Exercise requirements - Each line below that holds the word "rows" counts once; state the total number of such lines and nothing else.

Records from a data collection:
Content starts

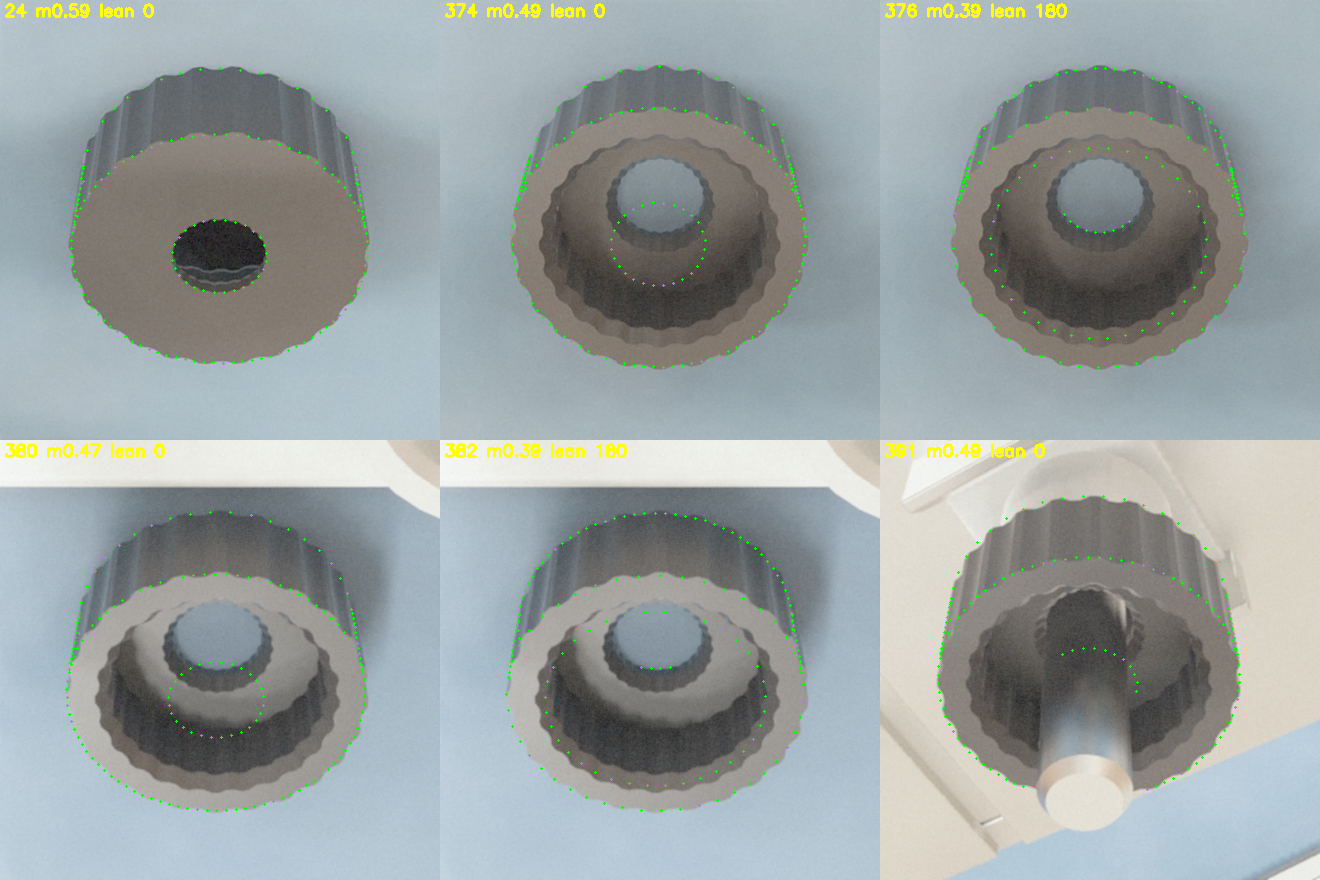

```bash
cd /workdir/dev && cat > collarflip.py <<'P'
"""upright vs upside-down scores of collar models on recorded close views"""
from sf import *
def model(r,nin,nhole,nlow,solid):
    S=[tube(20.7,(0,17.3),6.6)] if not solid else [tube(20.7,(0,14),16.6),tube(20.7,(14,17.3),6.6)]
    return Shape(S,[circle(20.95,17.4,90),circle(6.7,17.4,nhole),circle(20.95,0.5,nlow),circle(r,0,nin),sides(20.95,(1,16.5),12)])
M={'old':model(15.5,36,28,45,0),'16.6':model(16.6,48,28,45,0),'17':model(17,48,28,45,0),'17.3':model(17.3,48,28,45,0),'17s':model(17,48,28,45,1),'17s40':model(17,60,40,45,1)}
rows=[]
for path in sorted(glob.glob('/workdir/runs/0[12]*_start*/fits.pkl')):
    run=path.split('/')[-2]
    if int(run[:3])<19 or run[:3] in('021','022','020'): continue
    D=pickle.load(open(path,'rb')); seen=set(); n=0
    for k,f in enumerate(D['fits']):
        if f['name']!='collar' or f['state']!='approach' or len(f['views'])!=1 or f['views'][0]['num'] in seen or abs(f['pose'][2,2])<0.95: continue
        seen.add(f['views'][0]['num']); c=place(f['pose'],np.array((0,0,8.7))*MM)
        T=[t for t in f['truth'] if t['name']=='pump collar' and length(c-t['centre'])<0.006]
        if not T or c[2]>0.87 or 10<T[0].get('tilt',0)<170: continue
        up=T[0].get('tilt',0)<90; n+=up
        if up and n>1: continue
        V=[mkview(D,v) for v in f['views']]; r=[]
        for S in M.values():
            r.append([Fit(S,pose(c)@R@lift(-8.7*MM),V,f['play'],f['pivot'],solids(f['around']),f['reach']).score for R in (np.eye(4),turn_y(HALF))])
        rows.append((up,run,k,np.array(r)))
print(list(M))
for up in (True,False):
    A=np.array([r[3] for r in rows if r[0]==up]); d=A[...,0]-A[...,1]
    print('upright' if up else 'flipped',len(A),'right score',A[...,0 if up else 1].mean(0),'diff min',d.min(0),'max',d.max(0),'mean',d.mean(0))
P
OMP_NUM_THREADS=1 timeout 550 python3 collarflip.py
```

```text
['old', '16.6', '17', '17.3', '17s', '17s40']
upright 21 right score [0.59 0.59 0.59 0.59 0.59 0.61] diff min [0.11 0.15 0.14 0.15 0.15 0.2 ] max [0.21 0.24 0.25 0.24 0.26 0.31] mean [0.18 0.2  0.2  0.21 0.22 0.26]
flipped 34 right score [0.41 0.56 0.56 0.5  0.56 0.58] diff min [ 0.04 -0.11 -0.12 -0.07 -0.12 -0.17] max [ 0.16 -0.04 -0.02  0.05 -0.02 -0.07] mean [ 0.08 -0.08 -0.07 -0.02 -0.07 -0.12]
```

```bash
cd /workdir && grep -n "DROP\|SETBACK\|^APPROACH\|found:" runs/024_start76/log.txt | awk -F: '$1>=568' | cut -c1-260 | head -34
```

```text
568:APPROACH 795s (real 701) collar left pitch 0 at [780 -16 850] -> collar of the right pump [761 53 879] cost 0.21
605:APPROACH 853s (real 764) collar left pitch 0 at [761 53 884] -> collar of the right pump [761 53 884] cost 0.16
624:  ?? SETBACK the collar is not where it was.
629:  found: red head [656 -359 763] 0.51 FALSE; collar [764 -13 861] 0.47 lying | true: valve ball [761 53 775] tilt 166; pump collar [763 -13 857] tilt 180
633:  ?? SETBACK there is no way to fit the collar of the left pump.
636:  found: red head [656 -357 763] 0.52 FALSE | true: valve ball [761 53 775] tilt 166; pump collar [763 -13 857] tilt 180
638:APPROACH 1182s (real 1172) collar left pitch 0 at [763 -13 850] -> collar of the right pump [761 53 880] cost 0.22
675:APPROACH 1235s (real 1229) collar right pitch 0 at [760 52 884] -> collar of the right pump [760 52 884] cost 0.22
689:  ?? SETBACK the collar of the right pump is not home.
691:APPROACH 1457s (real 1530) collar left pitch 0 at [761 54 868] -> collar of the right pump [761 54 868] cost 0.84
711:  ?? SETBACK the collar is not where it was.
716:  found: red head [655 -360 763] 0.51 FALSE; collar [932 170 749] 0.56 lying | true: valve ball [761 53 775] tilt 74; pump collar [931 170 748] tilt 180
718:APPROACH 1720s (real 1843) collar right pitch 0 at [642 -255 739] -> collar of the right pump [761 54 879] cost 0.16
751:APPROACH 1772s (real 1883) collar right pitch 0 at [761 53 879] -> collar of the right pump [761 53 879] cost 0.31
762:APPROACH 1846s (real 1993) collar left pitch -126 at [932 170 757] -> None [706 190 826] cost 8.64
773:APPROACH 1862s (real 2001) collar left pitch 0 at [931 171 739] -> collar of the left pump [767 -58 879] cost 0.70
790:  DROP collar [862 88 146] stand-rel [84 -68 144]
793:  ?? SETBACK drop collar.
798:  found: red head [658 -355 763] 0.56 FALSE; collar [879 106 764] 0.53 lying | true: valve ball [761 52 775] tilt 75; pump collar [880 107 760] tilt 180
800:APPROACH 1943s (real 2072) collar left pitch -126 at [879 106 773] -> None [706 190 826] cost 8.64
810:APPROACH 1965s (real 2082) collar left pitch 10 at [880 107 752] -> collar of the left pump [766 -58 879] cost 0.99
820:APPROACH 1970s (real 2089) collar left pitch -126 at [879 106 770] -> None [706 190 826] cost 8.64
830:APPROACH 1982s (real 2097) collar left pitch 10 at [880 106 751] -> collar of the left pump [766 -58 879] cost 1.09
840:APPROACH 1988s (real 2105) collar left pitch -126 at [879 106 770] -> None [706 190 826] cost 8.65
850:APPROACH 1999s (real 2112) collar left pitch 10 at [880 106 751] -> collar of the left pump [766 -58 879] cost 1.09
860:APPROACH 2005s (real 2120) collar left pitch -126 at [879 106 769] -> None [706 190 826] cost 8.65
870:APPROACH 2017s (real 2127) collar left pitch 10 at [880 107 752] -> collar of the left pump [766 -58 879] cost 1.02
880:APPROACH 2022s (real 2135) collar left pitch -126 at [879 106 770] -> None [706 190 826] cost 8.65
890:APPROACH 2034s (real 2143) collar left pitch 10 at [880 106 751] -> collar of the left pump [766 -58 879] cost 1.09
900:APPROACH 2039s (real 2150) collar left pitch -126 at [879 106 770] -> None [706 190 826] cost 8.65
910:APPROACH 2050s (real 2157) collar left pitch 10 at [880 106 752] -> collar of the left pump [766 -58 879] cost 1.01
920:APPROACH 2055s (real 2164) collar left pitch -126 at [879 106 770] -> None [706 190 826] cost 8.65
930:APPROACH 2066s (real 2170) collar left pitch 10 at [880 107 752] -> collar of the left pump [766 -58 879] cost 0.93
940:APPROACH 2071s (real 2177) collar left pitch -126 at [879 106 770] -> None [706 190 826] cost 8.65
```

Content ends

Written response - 3